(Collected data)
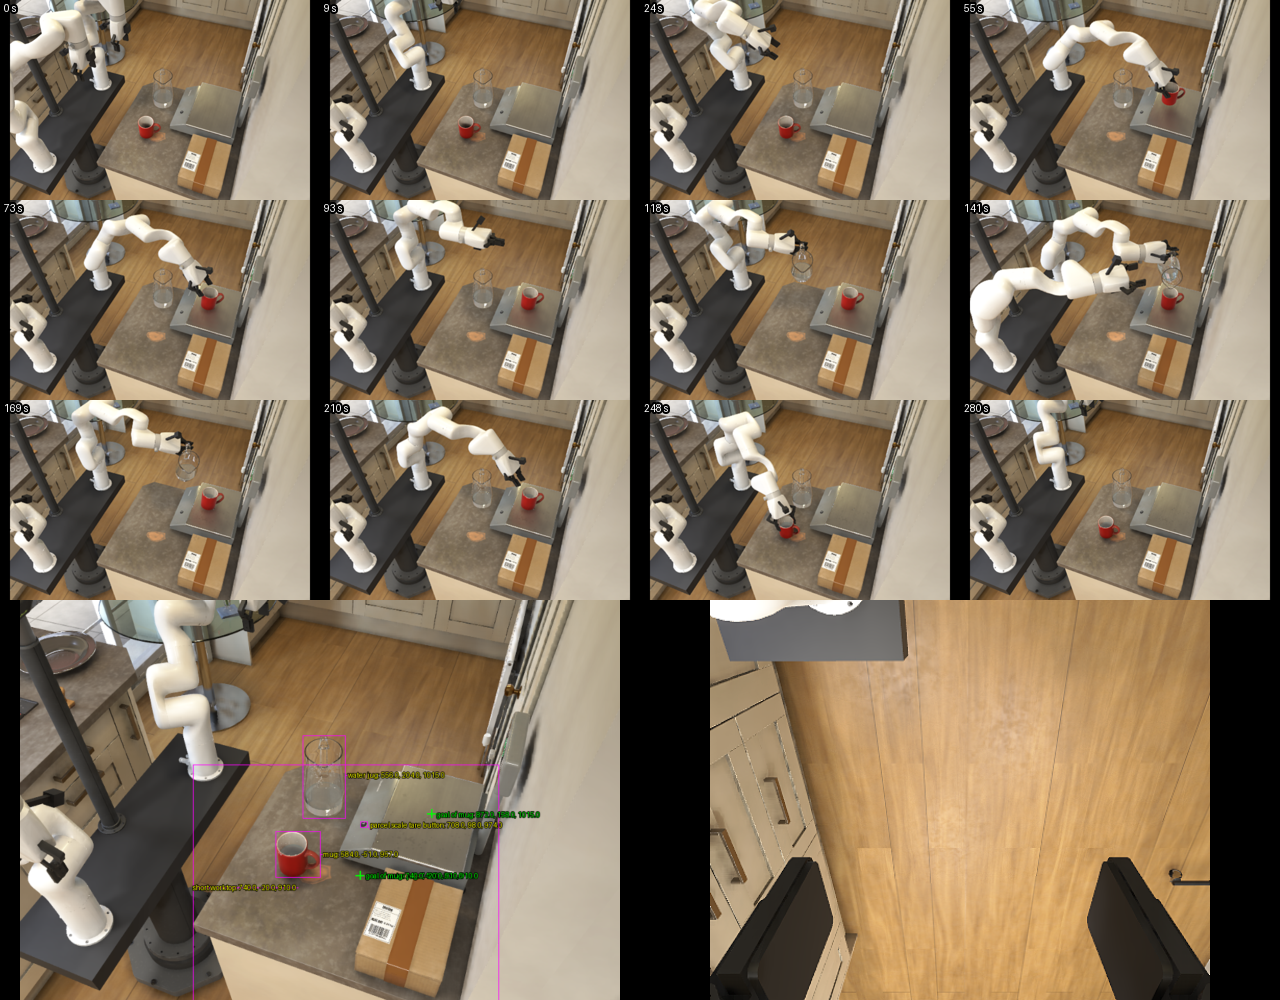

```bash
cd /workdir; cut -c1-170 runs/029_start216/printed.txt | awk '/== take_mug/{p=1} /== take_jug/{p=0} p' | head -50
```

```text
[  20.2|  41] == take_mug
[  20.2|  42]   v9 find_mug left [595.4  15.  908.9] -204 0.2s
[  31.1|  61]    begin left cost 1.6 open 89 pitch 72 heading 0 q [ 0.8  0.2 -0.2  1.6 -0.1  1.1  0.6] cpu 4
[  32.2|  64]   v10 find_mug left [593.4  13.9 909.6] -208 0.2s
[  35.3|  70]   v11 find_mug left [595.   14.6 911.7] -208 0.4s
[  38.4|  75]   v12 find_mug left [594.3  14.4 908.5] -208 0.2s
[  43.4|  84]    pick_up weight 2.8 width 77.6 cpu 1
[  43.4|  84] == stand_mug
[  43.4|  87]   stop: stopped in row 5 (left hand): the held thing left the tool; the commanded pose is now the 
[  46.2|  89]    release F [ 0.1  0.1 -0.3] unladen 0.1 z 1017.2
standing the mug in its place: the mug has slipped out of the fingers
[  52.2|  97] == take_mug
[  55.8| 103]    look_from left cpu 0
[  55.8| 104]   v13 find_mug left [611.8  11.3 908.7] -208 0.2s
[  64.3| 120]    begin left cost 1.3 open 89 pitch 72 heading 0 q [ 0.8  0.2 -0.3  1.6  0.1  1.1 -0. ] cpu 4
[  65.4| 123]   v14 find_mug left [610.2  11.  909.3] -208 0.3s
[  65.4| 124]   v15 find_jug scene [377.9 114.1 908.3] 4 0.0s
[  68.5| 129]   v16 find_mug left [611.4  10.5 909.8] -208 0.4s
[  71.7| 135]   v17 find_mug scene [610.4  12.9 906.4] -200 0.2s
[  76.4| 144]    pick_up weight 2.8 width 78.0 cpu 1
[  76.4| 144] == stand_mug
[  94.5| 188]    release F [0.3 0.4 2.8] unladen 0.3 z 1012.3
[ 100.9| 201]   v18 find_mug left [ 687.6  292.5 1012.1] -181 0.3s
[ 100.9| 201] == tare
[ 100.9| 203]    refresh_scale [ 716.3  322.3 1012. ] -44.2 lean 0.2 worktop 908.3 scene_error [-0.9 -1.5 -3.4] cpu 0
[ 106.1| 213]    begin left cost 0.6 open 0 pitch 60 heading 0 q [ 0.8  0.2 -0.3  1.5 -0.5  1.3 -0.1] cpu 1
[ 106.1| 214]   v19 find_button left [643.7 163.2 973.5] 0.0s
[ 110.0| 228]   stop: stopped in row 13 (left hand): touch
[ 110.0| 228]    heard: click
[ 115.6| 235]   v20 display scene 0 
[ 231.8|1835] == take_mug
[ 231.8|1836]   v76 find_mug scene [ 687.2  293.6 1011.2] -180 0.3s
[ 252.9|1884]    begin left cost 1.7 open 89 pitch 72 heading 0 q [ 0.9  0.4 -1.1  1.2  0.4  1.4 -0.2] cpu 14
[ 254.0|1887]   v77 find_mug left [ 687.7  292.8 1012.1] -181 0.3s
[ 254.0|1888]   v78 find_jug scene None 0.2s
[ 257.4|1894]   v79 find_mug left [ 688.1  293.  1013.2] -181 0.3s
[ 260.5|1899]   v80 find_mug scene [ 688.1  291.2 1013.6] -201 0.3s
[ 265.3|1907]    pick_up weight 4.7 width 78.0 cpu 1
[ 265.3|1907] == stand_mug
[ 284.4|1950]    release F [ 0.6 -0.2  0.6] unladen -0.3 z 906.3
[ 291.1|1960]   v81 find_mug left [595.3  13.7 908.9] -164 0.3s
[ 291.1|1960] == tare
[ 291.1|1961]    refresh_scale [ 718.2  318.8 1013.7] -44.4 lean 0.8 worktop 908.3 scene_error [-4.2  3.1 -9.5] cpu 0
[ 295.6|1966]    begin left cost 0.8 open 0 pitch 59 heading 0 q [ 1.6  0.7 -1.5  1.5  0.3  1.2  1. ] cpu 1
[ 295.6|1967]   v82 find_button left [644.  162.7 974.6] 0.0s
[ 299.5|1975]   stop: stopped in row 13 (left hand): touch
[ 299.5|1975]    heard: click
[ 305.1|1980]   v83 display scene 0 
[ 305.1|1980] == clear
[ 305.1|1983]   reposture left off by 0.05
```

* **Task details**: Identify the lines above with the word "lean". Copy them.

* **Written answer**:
[ 100.9| 203]    refresh_scale [ 716.3  322.3 1012. ] -44.2 lean 0.2 worktop 908.3 scene_error [-0.9 -1.5 -3.4] cpu 0
[ 291.1|1961]    refresh_scale [ 718.2  318.8 1013.7] -44.4 lean 0.8 worktop 908.3 scene_error [-4.2  3.1 -9.5] cpu 0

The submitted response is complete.